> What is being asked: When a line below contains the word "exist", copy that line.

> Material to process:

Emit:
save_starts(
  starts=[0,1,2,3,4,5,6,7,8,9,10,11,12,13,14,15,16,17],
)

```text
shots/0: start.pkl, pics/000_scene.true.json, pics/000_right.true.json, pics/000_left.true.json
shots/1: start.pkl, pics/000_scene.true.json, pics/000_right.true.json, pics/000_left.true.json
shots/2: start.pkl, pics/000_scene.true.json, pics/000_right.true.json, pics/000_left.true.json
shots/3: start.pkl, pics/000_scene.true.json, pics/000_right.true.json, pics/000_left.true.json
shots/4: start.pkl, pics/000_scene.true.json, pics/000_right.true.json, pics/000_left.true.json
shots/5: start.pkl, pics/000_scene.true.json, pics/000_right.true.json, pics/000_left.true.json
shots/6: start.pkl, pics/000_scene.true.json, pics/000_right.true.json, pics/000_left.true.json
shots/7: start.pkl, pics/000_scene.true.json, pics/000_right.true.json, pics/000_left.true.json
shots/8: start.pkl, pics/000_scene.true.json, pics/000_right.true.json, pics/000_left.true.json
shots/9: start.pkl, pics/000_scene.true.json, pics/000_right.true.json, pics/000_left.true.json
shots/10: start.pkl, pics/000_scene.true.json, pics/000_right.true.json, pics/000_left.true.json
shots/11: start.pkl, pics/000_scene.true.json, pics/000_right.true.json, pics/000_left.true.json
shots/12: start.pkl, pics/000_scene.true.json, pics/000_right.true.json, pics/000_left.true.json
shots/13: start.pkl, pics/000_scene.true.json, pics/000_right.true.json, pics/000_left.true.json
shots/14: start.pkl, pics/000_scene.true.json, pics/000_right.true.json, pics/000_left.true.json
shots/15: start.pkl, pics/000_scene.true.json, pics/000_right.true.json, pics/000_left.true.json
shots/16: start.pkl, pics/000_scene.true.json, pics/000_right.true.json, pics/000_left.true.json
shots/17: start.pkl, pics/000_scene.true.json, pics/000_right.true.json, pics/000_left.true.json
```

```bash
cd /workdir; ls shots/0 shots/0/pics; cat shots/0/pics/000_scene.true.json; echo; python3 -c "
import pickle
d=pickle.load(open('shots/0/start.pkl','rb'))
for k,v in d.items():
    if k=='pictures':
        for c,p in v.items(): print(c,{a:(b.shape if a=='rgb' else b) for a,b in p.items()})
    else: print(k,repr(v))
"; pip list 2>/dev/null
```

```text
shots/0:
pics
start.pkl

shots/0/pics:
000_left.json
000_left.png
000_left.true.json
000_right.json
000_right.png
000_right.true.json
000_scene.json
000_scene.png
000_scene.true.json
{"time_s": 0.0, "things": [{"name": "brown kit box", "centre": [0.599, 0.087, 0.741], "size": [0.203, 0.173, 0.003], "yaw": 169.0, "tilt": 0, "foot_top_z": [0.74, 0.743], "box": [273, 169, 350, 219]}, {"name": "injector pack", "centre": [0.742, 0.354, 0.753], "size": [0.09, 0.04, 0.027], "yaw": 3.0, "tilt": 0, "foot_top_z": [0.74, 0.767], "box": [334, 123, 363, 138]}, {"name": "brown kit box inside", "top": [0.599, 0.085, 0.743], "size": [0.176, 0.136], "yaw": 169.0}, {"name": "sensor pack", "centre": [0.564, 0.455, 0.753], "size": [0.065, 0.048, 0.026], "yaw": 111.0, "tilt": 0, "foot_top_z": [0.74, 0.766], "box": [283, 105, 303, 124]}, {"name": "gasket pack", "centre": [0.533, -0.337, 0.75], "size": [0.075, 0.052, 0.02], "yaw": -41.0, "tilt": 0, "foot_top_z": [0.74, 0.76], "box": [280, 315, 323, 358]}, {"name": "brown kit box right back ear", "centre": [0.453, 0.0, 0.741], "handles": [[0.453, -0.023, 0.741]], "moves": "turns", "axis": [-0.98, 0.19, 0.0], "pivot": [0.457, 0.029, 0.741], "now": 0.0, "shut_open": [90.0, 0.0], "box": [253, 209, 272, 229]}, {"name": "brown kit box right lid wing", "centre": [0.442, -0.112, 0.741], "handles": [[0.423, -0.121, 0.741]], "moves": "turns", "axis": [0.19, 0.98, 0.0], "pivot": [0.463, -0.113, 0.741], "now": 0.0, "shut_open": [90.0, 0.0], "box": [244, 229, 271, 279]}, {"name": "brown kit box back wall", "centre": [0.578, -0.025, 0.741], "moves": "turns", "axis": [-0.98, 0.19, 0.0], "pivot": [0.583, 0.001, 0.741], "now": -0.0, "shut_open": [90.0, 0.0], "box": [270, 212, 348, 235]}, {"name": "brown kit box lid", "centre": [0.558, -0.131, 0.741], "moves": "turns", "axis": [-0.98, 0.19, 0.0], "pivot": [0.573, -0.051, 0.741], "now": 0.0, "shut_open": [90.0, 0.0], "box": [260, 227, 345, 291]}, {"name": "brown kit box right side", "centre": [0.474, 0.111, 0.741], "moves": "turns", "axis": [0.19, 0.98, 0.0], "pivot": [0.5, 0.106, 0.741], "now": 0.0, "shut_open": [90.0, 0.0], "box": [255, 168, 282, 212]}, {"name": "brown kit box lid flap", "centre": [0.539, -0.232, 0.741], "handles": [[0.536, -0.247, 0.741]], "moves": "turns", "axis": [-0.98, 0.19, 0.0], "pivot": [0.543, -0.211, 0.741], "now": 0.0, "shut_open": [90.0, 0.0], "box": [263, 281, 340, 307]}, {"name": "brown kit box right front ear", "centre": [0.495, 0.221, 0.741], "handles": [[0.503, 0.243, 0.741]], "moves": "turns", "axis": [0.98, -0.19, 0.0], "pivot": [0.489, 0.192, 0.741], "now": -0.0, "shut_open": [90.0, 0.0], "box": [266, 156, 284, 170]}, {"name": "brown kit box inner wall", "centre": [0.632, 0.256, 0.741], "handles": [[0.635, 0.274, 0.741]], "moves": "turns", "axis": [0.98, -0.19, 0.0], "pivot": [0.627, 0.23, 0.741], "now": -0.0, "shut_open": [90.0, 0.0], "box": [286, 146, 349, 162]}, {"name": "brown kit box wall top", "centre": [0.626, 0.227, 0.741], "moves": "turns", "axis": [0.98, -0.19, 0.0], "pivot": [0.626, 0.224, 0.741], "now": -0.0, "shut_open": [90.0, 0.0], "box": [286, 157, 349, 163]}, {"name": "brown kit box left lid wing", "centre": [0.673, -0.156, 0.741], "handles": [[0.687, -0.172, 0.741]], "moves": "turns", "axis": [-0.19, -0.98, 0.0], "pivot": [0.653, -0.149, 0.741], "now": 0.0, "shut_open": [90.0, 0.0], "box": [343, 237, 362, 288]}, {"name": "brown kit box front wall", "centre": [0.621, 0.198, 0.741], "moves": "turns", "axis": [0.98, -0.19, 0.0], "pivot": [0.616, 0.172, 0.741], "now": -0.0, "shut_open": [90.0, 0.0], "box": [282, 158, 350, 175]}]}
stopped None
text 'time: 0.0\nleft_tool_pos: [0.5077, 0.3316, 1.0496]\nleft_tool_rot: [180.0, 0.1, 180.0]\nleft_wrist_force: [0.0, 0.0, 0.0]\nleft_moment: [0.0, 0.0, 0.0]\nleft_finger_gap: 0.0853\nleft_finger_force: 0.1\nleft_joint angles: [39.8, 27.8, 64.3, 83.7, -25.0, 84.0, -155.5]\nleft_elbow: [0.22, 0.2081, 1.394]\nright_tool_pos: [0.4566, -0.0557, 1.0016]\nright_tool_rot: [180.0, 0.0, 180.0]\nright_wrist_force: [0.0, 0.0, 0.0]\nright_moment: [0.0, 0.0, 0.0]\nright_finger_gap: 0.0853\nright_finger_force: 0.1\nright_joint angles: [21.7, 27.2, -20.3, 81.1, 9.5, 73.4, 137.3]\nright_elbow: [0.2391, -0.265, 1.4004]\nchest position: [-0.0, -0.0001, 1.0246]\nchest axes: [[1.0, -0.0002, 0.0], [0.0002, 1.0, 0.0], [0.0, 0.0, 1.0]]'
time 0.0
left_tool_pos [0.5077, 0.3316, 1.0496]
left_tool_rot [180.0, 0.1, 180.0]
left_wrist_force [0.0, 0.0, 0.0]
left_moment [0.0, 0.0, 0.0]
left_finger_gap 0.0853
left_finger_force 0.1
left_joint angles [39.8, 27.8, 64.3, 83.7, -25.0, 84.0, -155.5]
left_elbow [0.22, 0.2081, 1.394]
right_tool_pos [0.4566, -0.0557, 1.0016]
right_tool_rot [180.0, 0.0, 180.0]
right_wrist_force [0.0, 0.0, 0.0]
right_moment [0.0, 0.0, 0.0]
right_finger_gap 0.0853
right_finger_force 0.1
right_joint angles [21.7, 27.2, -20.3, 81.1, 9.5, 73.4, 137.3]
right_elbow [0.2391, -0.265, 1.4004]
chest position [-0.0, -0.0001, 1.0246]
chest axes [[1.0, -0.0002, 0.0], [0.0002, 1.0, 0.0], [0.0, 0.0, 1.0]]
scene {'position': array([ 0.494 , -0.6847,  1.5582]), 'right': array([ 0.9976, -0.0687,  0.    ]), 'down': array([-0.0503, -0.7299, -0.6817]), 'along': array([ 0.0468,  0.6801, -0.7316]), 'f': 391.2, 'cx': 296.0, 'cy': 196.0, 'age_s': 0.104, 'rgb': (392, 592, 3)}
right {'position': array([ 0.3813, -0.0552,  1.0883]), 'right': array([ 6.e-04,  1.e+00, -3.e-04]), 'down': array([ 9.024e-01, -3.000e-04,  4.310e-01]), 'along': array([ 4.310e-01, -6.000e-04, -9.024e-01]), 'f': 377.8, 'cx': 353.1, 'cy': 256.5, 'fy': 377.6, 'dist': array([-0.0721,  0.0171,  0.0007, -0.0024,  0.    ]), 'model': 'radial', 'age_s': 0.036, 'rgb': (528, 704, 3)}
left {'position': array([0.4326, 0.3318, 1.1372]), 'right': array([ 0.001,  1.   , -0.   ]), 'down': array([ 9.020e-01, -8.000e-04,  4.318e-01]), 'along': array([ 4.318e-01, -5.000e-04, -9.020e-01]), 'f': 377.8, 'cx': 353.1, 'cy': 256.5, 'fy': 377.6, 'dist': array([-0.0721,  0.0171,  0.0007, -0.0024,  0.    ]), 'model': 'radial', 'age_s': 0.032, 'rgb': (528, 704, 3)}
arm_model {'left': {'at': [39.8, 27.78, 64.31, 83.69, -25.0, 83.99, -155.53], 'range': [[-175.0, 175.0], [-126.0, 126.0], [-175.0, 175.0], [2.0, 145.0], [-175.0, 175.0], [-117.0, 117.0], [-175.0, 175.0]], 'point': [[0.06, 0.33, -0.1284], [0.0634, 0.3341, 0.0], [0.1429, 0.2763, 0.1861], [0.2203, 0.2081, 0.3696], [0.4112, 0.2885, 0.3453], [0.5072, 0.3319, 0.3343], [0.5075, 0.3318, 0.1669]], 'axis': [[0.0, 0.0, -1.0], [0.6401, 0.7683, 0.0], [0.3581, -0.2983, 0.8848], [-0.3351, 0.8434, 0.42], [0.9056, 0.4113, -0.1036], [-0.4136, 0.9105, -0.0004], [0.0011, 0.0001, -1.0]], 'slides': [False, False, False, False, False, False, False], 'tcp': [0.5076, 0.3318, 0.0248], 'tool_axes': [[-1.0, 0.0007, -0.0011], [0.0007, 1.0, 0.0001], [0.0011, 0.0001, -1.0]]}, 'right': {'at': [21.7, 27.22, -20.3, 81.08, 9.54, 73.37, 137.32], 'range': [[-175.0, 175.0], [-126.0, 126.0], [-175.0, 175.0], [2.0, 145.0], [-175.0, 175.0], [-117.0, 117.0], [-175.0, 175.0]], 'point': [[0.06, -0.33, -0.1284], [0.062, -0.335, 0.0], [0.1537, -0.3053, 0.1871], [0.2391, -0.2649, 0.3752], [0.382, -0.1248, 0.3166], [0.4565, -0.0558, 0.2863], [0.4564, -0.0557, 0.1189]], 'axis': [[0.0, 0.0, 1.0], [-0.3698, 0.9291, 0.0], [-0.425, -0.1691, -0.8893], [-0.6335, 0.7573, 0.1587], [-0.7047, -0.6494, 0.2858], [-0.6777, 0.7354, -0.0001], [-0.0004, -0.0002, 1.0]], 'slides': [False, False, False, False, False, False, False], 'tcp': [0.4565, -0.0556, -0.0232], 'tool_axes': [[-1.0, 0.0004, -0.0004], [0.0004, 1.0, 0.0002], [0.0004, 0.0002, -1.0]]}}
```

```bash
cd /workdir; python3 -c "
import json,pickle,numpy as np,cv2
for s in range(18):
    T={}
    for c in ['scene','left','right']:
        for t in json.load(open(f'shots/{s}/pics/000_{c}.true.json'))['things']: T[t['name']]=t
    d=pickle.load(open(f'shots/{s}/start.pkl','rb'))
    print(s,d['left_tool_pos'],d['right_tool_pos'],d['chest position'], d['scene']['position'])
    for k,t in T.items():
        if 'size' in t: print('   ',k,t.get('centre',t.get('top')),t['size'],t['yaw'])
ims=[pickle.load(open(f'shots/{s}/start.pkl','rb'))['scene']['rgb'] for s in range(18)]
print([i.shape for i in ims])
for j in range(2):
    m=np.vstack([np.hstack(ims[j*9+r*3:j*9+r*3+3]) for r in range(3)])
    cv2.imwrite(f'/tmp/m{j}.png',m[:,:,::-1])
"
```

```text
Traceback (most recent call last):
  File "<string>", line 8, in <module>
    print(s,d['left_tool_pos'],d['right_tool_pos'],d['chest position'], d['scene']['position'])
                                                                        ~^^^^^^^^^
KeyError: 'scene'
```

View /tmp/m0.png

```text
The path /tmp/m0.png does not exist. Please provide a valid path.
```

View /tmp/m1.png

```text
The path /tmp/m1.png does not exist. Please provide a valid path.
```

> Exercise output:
The path /tmp/m0.png does not exist. Please provide a valid path.
The path /tmp/m1.png does not exist. Please provide a valid path.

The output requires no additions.